Еще одним подтверждением того, что артист работал не по Станиславскому, стало его признание: «Пока я не увидел, как одет мой персонаж, репетировать не получается. Для меня проще и понятнее — идти от внешнего к внутреннему».

Некоторые друзья и знакомые легкомысленно поощряли «вечную молодость», другие тревожились за него, третьи ожидали от артиста глубоких внутренних перемен. Из числа первых — кинорежиссер Сергей Соловьев, однажды воскликнувший: «У Абдулова такая раздолбайская красота! Красота раздолбая!» Из вторых — кинорежиссер Роман Балаян, который утверждал: «Абдулов — нереализованный артист. Все видят, что он такой быстрый, такой живчик бегает, вечно шутит, а ведь из-за этого внешнего образа он, может быть, в некоторые картины не попадает! Незаслуженно. Я ему желаю не «остепениться», нет. Желаю — остановиться. Или влюбиться, но достаточно сильно, а если сильно, то хоть в дерево». Из третьих был драматург Григорий Горин, изрекший: «В Саше пока еще нет печали».

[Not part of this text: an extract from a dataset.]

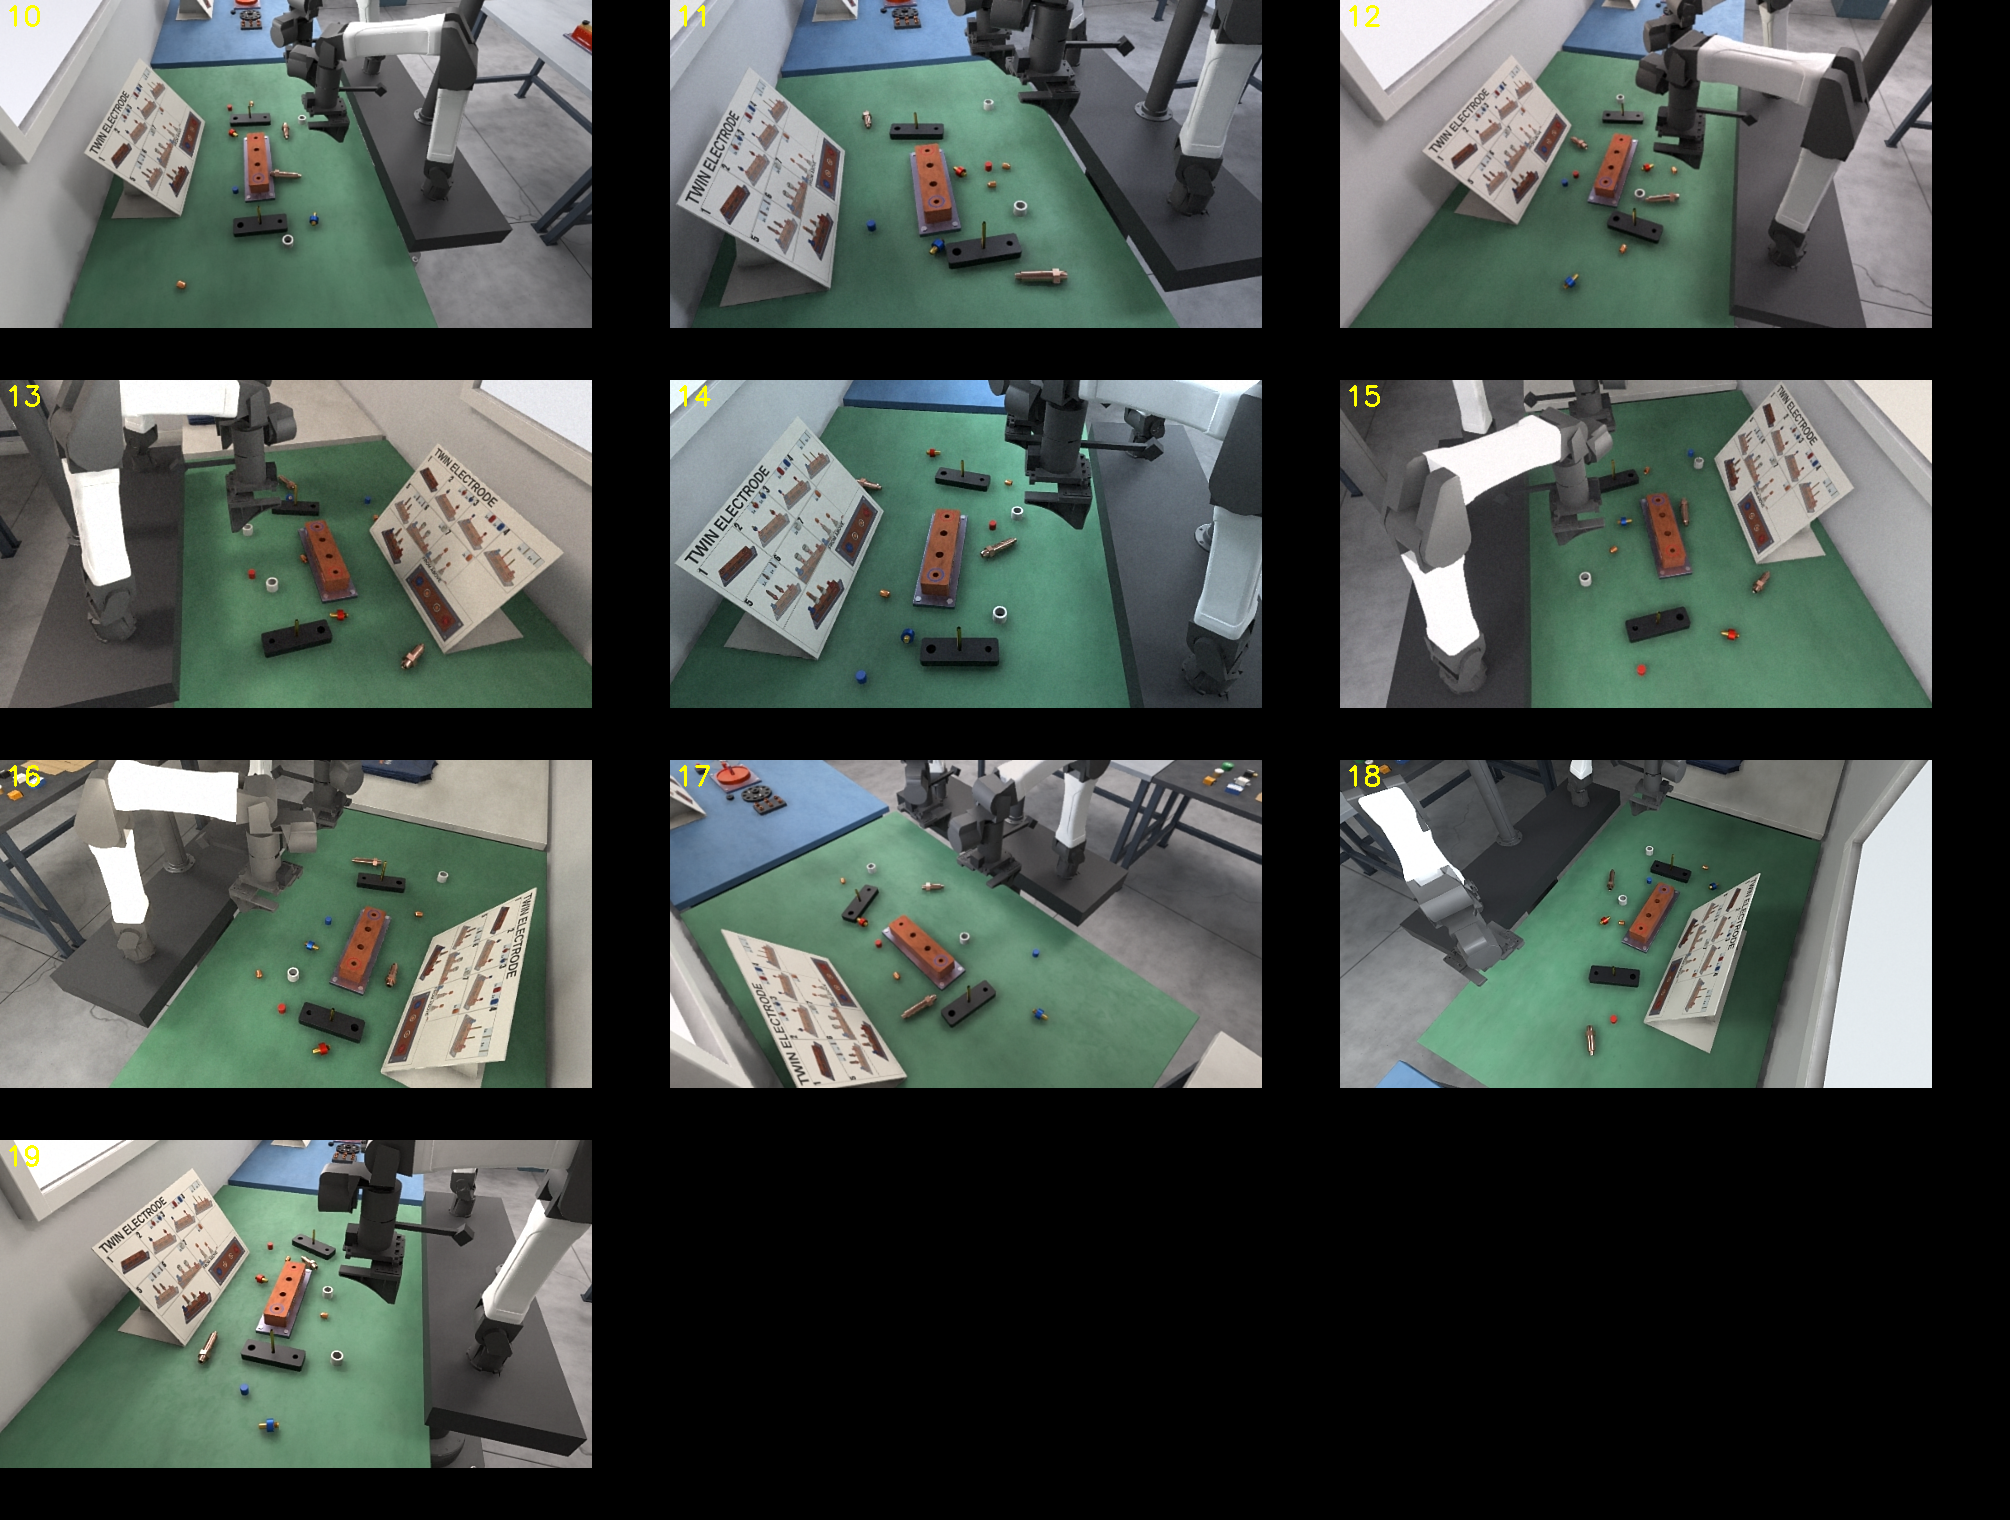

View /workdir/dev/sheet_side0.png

Абдулов очень смешно рассказывал историю из ферганского школьного периода, как учительница узбекского языка увещевала: «Абдулик, твой папа-режиссер в этот город такой известный щеловек, а ты, Абдулик, на урокам узбекским языком — пиво пил!» Он действительно не склонен был к «серьезным» рефлексиям, у «вечного ребенка» в душе слишком много света (знакомые в один голос отмечают его доброту), а в теле — силы.

В позднем браке у него наконец-то родился ребенок, то есть сын превратился в отца, но, увы, ненадолго. Александр Гаврилович тяжело заболел и слишком скоро ушел из жизни. Философски-мистически настроенные люди скажут: это — знак, психический аппарат артиста не был предназначен для решения взрослых проблем, пусть и зачастую надуманных, никчемных.

Нам же в наследство остались его кинообразы. Многие из них вряд ли заслуживают всеобщего внимания (Абдулов редко отказывался от ролей, даже самых безнадежных), однако его героев в таких картинах, как «Обыкновенное чудо», «С любимыми не расставайтесь», «Карнавал», «Чародеи», «Поцелуй», «Самая обаятельная и привлекательная», «Храни меня, мой талисман», «Убить дракона», «Сукины дети», «Гений», «Над темной водой», «Тюремный романс», «Тихие омуты», «Мастер и Маргарита», мы, благодарные почитатели огромного таланта, запомнили навсегда.